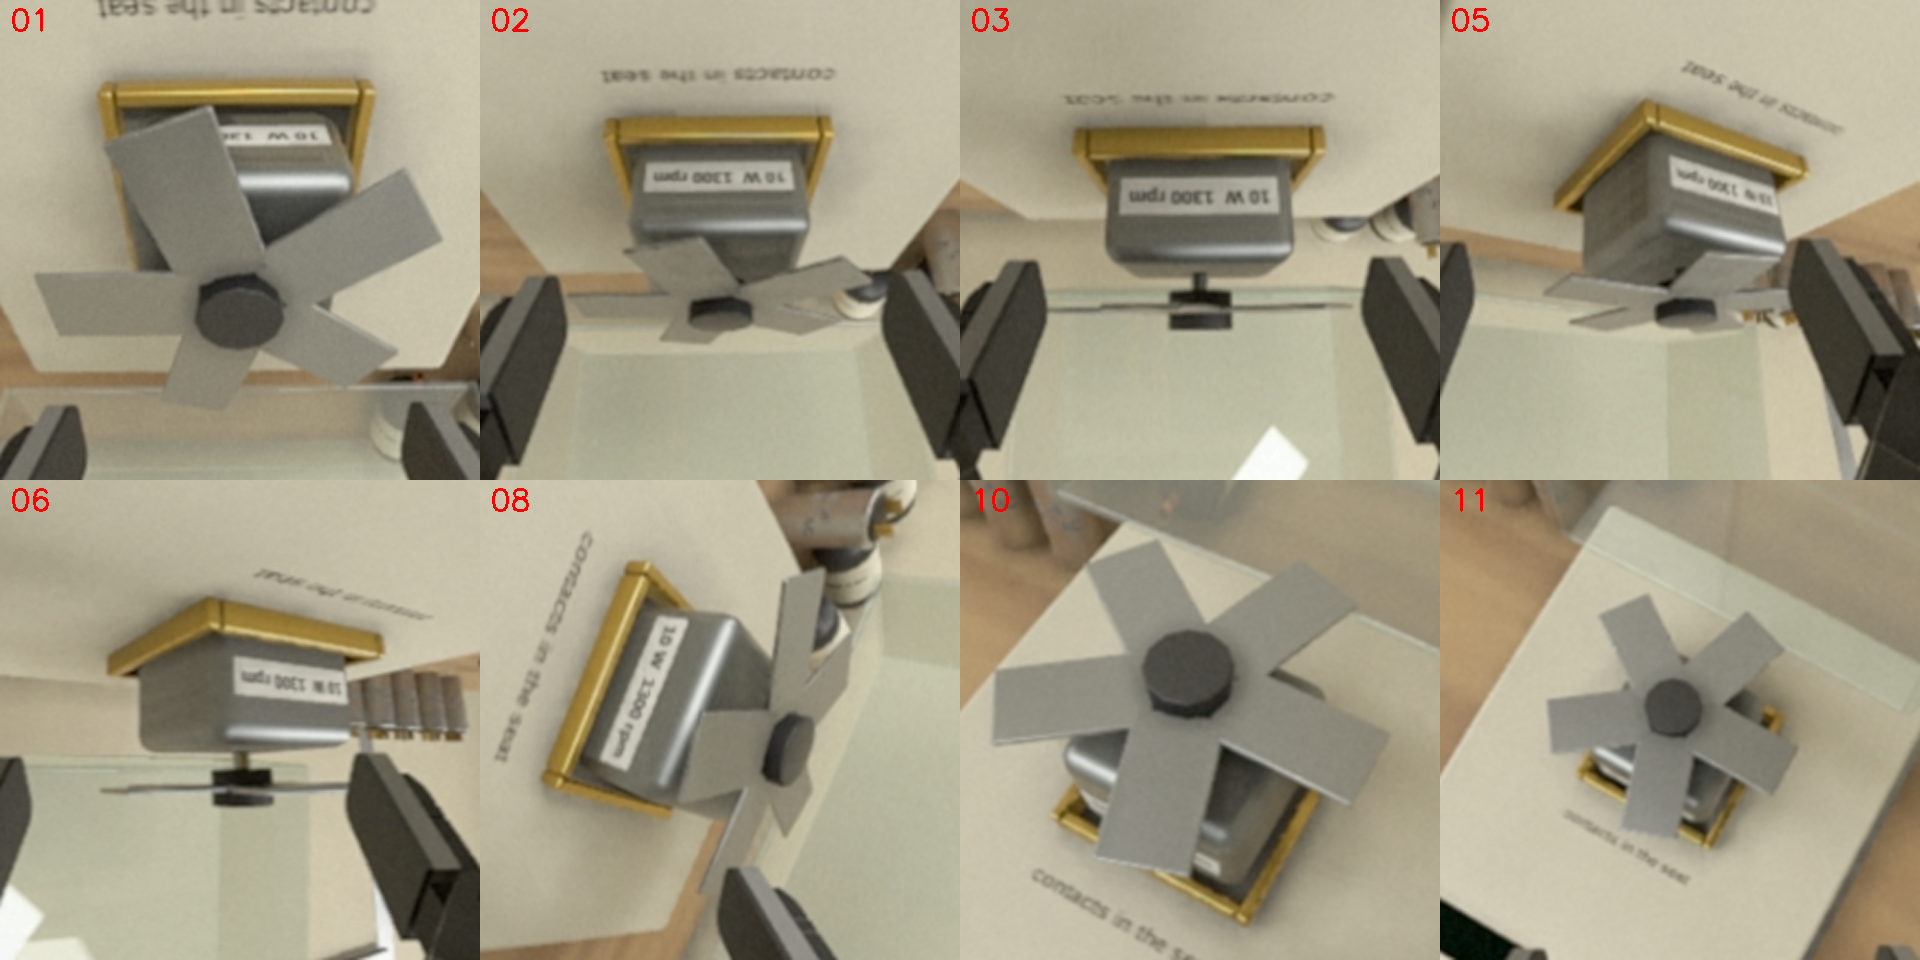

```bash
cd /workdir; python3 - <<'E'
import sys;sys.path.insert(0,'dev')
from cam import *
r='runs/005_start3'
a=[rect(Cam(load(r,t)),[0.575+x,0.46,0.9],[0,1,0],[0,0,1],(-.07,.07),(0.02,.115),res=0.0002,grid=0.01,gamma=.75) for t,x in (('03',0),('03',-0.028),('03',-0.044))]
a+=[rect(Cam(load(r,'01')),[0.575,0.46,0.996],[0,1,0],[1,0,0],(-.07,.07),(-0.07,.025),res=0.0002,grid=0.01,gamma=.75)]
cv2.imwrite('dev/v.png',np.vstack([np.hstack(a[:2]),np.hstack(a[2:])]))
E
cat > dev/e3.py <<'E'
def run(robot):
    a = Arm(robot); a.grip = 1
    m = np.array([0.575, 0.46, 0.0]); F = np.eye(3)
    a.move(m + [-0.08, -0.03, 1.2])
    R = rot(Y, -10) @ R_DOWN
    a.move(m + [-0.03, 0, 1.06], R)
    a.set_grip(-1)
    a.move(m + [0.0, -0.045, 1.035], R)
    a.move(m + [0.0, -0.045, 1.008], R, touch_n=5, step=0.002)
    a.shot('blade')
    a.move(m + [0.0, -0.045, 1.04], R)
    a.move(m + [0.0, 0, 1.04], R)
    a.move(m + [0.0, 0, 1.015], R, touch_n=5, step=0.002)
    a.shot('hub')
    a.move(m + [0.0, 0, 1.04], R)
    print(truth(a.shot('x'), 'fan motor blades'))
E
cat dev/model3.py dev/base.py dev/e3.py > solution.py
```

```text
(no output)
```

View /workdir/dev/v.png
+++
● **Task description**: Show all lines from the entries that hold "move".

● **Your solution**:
    a.move(m + [-0.08, -0.03, 1.2])
    a.move(m + [-0.03, 0, 1.06], R)
    a.move(m + [0.0, -0.045, 1.035], R)
    a.move(m + [0.0, -0.045, 1.008], R, touch_n=5, step=0.002)
    a.move(m + [0.0, -0.045, 1.04], R)
    a.move(m + [0.0, 0, 1.04], R)
    a.move(m + [0.0, 0, 1.015], R, touch_n=5, step=0.002)
    a.move(m + [0.0, 0, 1.04], R)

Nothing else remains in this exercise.